As of today I have got just another two working days, that is next Monday and Tuesday, before I take a long leave prior to my official retirement date 22 July 2010.
There is a mixed feeling inside me now. Excited thinking now I will have all the time in the world to do what I like and more importantly, I hope it will be less stressful.
Feeling guilty as I have to leave JPV Pahang in the midst of big things - the 2011 & 2012 rolling plan, the 2010 budget and the 10th Malaysian Plan. Pity Dr Rohaya and his staffs to shoulder these challenging jobs.
But, like most things, everything has a start and an end. So is my career in JPV. It began on 16 Mei 1981 and ends on 22 July or perhaps earlier on 16 June.
Soon a new career will begin. A change may be what I need right now. Please pray for me that the change will bring happiness and prsoperity in my future life.
Dato' Dr Ibrahim called inviting me to join them, may be meet with friends for the last time in Sarawak. At least he has the decency to ask me to meet with friends before I go.

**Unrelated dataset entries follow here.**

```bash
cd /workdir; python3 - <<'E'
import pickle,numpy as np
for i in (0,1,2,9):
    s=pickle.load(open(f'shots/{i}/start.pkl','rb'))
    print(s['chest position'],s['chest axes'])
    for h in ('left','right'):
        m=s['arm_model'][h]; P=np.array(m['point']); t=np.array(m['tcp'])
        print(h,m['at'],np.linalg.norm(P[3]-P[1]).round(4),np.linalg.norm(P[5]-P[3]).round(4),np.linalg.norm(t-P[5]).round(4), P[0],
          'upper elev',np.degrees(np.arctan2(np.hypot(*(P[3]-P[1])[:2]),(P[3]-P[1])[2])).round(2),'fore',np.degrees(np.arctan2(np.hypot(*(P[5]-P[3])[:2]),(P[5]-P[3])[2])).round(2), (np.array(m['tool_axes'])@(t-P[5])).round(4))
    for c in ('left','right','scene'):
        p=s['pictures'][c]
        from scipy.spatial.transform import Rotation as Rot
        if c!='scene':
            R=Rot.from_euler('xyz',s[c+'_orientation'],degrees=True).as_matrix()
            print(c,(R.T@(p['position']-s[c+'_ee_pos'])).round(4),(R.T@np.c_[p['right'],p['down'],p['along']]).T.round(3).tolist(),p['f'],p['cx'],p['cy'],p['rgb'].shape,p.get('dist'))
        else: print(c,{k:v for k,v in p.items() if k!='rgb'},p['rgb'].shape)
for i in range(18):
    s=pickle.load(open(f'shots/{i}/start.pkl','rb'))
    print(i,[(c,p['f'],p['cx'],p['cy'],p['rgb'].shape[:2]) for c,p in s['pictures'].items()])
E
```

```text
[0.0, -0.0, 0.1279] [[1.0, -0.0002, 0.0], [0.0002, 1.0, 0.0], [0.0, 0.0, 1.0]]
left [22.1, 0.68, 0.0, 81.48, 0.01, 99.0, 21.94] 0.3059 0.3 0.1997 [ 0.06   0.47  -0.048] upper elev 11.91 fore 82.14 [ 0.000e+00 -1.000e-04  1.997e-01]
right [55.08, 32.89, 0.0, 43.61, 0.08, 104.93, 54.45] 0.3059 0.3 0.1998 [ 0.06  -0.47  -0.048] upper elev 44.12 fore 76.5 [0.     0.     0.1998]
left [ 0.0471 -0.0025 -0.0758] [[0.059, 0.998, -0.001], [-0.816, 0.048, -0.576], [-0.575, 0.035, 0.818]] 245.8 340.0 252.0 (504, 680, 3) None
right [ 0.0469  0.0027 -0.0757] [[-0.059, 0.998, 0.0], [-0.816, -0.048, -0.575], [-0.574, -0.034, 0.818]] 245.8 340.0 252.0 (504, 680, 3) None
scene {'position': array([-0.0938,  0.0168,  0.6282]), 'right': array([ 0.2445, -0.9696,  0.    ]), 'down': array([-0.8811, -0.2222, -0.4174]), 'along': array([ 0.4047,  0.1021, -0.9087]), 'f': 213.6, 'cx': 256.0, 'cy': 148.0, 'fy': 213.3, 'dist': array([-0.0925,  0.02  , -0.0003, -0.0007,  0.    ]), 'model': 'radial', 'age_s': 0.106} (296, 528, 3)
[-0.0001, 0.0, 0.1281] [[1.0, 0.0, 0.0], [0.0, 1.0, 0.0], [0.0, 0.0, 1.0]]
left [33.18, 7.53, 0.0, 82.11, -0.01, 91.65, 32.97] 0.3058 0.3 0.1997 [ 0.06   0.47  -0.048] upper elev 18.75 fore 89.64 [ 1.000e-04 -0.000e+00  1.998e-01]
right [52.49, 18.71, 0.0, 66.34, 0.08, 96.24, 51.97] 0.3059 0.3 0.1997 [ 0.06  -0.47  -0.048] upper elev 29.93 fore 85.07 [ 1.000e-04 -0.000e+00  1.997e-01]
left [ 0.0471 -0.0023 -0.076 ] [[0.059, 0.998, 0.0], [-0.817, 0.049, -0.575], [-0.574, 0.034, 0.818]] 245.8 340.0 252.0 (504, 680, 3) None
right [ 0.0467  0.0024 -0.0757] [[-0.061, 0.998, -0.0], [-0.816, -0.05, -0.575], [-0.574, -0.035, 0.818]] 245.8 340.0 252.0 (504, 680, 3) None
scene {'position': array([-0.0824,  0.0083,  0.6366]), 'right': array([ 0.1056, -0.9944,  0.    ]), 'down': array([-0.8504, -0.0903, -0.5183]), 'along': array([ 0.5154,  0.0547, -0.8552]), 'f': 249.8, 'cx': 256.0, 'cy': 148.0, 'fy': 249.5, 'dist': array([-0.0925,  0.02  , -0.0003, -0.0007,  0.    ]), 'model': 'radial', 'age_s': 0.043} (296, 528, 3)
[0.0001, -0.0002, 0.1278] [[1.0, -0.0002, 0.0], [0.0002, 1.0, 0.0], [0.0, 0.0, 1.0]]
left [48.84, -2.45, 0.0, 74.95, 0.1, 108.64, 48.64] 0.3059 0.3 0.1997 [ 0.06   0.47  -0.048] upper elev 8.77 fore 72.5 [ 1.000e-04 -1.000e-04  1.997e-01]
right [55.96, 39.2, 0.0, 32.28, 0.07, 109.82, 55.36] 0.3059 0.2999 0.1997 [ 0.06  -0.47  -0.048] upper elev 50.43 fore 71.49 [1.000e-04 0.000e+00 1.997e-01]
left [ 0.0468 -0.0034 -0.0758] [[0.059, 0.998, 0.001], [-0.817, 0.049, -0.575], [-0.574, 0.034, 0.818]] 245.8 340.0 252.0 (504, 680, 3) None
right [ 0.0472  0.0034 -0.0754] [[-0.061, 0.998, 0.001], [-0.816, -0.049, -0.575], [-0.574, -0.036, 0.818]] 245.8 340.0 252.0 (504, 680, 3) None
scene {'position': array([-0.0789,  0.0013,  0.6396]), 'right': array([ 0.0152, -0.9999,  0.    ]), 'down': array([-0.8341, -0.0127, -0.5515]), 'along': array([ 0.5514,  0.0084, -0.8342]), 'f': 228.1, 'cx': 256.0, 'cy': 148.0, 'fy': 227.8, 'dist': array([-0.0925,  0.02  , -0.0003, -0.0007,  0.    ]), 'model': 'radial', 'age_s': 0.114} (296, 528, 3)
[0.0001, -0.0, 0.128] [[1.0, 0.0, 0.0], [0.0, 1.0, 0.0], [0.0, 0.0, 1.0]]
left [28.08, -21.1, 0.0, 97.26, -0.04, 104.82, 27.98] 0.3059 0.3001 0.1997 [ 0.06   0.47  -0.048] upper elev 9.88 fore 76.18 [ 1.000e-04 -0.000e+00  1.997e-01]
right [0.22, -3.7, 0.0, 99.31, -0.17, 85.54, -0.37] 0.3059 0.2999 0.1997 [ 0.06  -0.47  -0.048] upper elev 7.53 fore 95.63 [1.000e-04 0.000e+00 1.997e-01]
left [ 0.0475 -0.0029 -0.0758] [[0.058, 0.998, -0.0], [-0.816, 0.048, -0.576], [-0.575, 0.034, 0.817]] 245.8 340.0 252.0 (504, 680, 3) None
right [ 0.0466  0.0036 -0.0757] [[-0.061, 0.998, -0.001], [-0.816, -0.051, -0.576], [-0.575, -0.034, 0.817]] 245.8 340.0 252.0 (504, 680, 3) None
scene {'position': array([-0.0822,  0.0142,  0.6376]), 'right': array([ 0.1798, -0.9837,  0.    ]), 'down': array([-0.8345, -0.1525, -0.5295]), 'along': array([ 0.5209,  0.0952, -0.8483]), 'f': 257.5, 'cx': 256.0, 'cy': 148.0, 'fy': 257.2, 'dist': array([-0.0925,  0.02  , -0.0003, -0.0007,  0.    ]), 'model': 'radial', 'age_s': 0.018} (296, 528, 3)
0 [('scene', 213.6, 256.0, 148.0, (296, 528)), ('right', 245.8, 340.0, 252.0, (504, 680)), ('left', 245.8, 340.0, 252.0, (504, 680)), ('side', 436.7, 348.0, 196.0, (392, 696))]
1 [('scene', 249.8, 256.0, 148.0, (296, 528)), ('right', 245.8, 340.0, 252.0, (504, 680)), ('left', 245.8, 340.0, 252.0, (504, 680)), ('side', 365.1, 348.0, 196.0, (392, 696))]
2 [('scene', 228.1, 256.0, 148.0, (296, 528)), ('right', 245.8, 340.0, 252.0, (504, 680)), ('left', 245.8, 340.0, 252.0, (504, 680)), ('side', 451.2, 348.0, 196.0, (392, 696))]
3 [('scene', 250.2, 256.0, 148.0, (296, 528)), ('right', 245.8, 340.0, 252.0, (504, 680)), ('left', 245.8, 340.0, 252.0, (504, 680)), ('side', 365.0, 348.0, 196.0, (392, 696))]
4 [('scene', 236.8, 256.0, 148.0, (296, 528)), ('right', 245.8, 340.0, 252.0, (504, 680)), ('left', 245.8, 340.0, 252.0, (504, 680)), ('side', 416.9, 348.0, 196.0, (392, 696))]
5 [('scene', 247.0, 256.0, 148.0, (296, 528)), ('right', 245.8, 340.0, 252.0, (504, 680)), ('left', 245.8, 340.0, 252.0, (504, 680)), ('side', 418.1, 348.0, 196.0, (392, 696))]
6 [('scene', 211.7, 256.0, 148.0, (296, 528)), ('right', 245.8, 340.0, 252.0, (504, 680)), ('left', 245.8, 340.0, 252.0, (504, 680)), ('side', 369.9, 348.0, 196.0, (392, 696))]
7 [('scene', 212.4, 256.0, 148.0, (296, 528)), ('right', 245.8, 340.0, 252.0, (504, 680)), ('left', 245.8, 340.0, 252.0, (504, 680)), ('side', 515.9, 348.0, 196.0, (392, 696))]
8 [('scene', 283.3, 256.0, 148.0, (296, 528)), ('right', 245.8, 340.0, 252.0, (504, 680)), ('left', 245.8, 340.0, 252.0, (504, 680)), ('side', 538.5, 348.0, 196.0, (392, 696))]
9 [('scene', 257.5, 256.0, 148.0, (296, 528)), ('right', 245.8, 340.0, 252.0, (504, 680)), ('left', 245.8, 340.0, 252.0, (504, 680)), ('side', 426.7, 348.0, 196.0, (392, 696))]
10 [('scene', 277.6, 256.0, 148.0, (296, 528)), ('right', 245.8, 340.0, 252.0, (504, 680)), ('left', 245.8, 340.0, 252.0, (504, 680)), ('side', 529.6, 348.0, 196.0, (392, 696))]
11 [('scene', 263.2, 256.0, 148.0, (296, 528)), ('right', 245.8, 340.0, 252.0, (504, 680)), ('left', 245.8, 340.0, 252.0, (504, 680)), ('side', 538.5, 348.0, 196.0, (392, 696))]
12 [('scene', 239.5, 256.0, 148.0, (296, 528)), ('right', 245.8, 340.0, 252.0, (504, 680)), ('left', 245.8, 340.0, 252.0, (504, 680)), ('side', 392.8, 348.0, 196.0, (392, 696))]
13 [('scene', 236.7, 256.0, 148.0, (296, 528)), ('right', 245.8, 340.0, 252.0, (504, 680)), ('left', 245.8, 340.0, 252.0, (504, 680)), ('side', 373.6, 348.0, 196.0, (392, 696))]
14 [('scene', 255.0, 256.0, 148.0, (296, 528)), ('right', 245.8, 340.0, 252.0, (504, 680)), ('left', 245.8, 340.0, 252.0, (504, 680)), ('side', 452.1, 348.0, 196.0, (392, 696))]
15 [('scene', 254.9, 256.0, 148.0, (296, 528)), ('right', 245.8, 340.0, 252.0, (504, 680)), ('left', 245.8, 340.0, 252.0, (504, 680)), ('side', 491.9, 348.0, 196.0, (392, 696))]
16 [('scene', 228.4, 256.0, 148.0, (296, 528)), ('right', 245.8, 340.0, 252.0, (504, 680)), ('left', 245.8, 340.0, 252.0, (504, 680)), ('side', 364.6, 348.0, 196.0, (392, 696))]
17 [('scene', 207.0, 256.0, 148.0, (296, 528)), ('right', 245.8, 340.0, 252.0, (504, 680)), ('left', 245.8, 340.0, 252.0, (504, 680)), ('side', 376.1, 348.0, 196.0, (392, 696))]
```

I politely decline his offer. I have another important family committment that I have made earlier.
The DG, he just texted me wishing me all the best in my future endeavour, just like that.
What do I expect? A glittering farewell party and a rolex watch? No, I never wish for all these. I just wish that somebody up there realise that in three days time I will be leaving the department. In three days time DVS will lose another of its long-serving staff.
It is true what my friends told me earlier. Who will care if you leave or die? Who are you to the department? Instead, somebody will gain from your departure - good riddance.
Well, I will pack my things and go quietly. Let someone else take over. Let someone feel how difficulty it is to take charge of a state as big as Pahang with an inadequate organizational structure.
To my fellow staffs of JPV Pahang I will forever indebted to all of you for all the help and cooperation given to me while I sit on the chair. You are always there to give helping hands whenever I need it.
For the red-carpet and jubilant farewell get-together dinner, we are forever greatful. I will never forget you all. Please feel free to call or drop by at our Teratak Syakirin for a glass of pink guava juice or lunch or dinner.
I promise I will not stay too far away from the animal industry and the department. I will not hesitate to come and give something if my service is required.
I will not fade away and disappear for a long long time to come. I will be there, somewhere reachable, accessible.